As a rule, avoid clamping a chest tube. Clamping prevents the escape of air or fluid, increasing the risk of tension pneumothorax. You can clamp the tube momentarily to replace the CDU if you need to locate the source of an air leak, but never clamp it when transporting the patient or for an extended period, unless ordered by the physician (such as for a trial before chest-tube removal).
In the event of chest-tube disconnection with contamination, you may submerge the tube 1" to 2" (2 to 4 cm) below the surface of a 250-mL bottle of sterile water or saline solution until a new CDU is set up. This establishes a water seal, allows air to escape, and prevents air reentry.
Indications for chest-tube removal include:
- improved respiratory status
- symmetrical rise and fall of the chest
- bilateral breath sounds
- decreased chest-tube drainage
- absence of bubbling in the water-seal chamber during expiration
- improved chest X-ray findings.
Before starting chest-tube removal, inform the patient that the chest tube will be removed, and briefly describe the steps involved. Make sure the patient is premedicated to relieve pain and ease anxiety. Teach the patient how to do the Valsalva maneuver, which he or she must perform before tube removal to prevent air from reentering the pleural space.

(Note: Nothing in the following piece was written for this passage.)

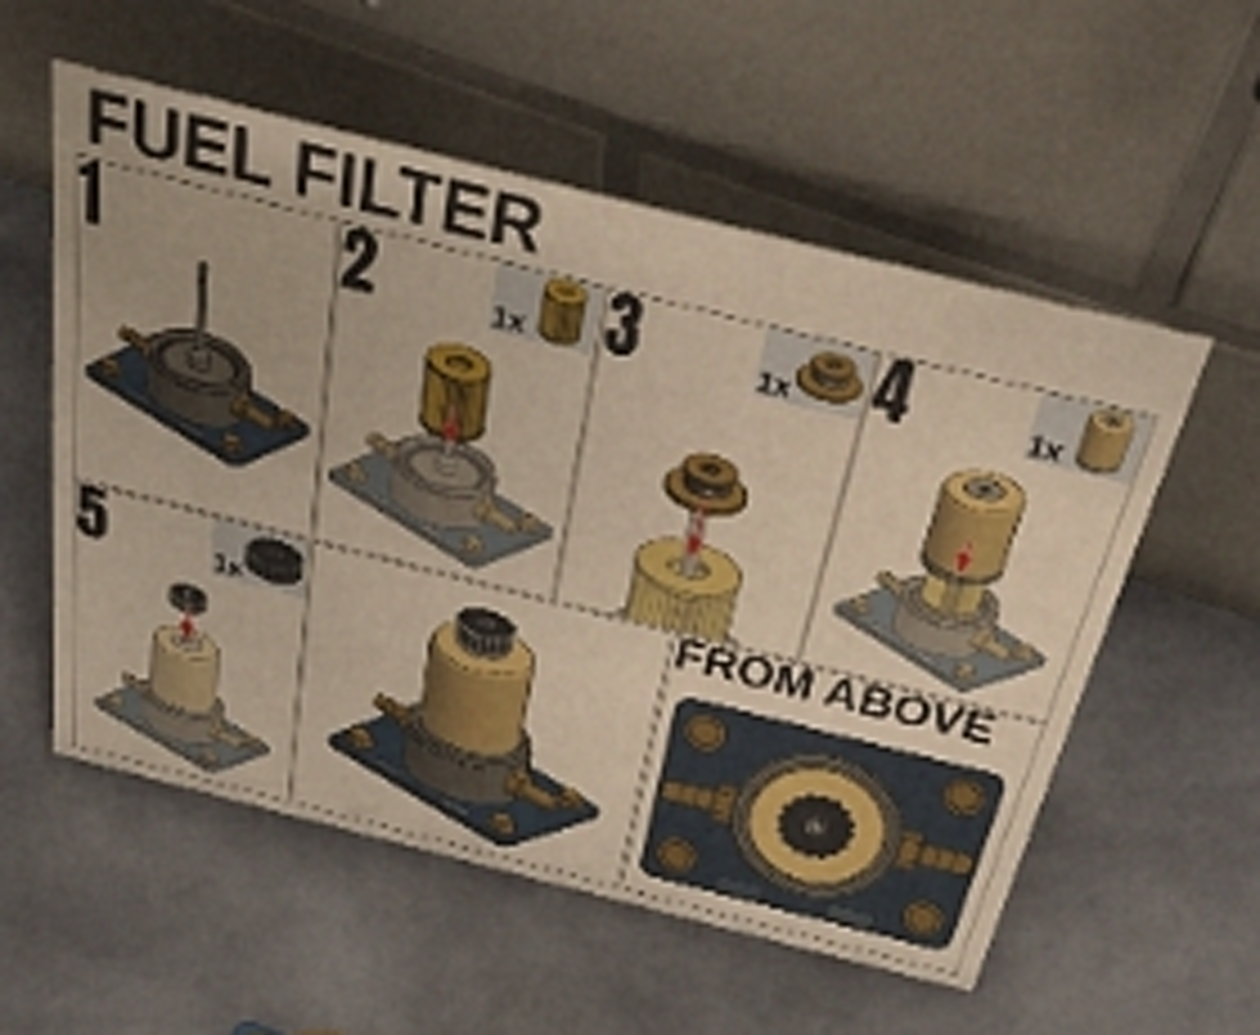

Gather the supplies you’ll need, including sterile gloves, goggles, gown, mask, dressing supplies, sterile suture-removal kit, rubber-tipped hemostats, and wide occlusive tape. Place the patient in the semi-Fowler’s position and put a pad underneath the chest-tube site to catch any drainage.
After the dressing is removed and the sutures are cut, the practitioner clamps the chest tube with hemostats. Instruct the patient to perform the Valsalva maneuver as the practitioner quickly removes the tube at maximum inspiration. Immediately after tube removal, apply an occlusive dressing to the site and secure it with tape. Another chest X-ray should be taken several hours later to ensure that the lung is still fully inflated.
Nursing care after chest-tube removal includes:
- ongoing respiratory assessment
- vital-sign documentation
- monitoring the site for drainage
- assessing the patient’s comfort level.
De-Stress Over Chest Tubes
By understanding the indications for chest tubes and providing appropriate nursing care, from chest-tube insertion to removal and beyond, you’ll find chest-tube care less stressful while helping your patient breathe easier and recuperate without complications."